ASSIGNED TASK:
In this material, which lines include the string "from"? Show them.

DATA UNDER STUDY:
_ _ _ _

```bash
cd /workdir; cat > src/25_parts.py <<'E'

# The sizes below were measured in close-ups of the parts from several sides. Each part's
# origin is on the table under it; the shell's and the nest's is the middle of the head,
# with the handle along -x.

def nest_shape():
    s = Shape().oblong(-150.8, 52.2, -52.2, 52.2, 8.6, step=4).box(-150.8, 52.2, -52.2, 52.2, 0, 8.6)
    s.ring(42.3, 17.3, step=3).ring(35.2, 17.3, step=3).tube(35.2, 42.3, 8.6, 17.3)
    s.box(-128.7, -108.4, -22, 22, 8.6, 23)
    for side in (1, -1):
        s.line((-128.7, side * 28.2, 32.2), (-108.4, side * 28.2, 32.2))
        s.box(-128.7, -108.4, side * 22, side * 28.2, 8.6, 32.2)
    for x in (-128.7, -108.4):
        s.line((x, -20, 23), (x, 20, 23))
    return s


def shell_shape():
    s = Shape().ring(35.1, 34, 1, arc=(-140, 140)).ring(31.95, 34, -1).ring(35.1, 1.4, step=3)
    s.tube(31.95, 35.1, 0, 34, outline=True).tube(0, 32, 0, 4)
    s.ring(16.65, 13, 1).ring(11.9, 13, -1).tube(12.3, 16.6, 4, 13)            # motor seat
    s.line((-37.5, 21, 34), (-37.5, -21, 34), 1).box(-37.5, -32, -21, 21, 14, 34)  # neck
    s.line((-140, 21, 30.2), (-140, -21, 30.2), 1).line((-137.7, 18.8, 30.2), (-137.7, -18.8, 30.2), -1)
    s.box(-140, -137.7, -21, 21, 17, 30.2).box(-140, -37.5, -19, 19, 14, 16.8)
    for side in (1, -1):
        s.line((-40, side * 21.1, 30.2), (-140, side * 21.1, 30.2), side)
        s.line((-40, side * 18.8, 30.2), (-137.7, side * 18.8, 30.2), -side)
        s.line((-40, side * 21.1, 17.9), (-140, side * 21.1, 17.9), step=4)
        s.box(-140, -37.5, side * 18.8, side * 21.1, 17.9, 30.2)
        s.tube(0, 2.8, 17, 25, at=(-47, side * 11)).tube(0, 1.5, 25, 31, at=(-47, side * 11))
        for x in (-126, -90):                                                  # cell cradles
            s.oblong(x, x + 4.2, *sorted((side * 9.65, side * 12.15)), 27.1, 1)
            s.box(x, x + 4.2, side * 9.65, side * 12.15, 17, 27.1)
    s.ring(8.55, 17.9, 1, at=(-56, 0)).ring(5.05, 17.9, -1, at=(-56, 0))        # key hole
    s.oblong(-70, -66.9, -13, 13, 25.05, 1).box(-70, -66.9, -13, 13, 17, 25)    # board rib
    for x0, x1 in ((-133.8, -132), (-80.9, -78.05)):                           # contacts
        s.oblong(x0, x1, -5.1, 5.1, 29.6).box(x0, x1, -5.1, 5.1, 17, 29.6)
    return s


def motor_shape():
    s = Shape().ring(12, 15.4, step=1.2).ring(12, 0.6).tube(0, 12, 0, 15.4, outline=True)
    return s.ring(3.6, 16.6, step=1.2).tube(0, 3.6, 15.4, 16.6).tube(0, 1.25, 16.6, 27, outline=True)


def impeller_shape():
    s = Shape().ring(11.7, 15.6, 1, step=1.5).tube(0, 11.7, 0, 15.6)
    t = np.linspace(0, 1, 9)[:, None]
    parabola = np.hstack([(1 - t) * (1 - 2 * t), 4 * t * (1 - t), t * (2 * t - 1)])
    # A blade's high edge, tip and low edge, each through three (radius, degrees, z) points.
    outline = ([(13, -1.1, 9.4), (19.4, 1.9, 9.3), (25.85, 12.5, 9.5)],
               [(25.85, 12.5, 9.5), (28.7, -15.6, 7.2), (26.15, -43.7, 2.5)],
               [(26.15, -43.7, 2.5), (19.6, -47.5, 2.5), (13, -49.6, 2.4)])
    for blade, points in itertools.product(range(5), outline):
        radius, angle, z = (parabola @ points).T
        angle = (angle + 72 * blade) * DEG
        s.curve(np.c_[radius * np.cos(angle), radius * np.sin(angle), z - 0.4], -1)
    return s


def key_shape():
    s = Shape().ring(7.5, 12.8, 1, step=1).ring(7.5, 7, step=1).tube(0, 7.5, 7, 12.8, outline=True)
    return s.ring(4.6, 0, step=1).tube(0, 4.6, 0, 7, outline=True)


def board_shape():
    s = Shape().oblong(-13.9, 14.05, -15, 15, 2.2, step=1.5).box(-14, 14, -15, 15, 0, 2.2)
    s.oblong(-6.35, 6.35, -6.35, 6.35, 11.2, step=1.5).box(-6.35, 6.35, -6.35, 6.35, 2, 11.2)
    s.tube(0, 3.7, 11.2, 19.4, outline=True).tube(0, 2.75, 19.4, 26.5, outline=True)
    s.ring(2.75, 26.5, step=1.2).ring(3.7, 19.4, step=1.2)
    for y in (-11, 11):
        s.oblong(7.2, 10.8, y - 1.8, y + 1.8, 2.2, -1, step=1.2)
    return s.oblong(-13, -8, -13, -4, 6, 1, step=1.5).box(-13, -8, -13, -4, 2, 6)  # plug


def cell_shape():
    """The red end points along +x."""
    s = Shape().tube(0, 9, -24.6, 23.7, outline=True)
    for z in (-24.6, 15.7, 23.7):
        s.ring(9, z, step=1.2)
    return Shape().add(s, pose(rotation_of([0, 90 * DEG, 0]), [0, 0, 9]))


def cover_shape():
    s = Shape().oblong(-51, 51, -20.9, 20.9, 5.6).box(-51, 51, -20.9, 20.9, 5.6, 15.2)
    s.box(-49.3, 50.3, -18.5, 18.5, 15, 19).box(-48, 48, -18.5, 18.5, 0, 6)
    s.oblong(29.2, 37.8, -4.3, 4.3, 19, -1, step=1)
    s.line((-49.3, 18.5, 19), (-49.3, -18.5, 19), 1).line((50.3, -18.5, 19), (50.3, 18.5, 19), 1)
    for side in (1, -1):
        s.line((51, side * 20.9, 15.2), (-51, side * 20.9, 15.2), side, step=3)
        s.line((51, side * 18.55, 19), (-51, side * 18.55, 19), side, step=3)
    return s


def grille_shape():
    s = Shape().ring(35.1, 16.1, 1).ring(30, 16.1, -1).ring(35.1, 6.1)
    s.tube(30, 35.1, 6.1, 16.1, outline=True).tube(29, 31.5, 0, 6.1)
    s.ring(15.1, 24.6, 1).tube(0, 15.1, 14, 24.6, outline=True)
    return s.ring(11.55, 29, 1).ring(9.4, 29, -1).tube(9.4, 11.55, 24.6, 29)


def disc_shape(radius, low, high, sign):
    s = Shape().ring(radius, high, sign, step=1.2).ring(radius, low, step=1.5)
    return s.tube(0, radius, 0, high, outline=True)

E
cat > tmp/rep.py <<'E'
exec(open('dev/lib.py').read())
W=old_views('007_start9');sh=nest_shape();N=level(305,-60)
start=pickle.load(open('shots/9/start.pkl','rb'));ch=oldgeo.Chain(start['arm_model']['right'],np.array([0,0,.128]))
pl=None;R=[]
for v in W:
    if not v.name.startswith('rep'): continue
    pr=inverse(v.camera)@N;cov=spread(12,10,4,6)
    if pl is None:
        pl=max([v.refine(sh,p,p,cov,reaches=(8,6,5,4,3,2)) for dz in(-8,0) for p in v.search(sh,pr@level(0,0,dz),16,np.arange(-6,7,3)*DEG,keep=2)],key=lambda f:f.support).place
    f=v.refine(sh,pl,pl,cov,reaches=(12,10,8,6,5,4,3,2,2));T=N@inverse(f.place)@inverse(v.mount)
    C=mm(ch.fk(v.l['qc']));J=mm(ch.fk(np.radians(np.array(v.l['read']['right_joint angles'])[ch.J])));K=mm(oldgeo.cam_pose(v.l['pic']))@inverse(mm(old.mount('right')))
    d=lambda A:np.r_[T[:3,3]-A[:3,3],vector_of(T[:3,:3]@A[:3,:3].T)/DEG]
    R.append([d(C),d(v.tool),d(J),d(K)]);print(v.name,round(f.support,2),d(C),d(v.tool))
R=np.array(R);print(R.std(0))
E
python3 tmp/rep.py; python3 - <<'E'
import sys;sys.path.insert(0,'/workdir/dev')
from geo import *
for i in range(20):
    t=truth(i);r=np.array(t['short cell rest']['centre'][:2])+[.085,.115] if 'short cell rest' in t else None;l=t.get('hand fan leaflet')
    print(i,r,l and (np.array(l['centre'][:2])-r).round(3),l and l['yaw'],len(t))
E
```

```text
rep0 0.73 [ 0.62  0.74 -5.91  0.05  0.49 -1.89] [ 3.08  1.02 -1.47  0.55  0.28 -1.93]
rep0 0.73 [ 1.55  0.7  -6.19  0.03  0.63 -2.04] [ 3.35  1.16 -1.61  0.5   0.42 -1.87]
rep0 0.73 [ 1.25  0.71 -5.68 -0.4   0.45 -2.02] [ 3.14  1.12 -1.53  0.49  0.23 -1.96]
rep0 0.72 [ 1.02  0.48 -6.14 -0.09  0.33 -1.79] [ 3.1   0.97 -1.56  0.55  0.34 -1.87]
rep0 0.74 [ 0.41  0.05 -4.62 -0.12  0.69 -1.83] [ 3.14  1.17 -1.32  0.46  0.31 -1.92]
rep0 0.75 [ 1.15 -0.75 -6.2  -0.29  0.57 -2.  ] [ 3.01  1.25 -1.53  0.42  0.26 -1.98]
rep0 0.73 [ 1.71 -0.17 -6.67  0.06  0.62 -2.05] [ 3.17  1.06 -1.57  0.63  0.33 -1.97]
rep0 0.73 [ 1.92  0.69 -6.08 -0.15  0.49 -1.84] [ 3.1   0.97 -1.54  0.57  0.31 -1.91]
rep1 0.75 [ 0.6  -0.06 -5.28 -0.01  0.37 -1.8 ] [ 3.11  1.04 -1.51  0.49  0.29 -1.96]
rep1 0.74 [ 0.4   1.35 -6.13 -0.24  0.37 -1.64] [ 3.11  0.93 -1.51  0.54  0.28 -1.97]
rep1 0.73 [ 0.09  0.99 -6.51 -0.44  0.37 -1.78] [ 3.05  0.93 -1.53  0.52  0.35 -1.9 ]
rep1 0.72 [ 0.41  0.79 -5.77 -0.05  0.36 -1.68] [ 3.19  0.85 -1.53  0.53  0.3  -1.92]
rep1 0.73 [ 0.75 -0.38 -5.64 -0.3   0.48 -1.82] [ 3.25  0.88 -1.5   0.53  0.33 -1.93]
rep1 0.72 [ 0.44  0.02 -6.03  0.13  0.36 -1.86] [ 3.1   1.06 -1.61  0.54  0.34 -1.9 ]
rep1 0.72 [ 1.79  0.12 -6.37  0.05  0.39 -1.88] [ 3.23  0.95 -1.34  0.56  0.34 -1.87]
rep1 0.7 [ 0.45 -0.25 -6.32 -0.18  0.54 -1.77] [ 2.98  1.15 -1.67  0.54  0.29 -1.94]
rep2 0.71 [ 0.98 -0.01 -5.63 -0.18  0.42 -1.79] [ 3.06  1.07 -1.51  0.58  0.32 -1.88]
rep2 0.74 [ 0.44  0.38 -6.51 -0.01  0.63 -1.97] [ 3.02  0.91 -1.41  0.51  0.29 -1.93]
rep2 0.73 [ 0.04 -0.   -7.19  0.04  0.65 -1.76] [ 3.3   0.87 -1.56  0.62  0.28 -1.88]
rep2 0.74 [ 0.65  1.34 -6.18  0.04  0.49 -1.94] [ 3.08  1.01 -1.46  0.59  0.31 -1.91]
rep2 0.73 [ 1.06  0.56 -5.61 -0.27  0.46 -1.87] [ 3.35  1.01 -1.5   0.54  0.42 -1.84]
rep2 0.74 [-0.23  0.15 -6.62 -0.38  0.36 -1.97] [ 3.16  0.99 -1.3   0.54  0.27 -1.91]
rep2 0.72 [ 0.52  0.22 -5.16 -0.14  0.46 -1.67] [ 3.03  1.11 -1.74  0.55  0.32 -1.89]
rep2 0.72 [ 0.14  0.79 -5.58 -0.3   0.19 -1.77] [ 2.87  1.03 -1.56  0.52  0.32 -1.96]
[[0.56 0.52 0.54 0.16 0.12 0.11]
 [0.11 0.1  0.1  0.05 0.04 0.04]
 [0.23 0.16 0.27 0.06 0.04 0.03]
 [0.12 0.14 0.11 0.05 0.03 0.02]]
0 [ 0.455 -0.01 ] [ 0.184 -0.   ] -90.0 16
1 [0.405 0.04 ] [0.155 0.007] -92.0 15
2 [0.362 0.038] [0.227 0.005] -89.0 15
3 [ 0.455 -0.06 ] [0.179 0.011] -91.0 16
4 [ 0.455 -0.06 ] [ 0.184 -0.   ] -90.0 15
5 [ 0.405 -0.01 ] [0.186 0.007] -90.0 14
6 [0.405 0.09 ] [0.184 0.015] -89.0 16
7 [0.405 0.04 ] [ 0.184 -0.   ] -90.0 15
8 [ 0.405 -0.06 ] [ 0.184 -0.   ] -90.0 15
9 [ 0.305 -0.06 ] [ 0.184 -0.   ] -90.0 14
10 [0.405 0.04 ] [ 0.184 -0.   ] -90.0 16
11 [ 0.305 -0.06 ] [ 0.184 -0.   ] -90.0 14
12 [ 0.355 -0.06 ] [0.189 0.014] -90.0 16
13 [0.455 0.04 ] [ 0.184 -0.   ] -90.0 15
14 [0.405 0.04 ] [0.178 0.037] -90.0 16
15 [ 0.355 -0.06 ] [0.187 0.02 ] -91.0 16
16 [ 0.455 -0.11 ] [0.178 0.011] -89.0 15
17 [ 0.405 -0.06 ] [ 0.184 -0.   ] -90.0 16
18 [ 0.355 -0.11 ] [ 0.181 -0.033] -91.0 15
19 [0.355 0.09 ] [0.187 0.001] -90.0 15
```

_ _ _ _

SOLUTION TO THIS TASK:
# The sizes below were measured in close-ups of the parts from several sides. Each part's
from geo import *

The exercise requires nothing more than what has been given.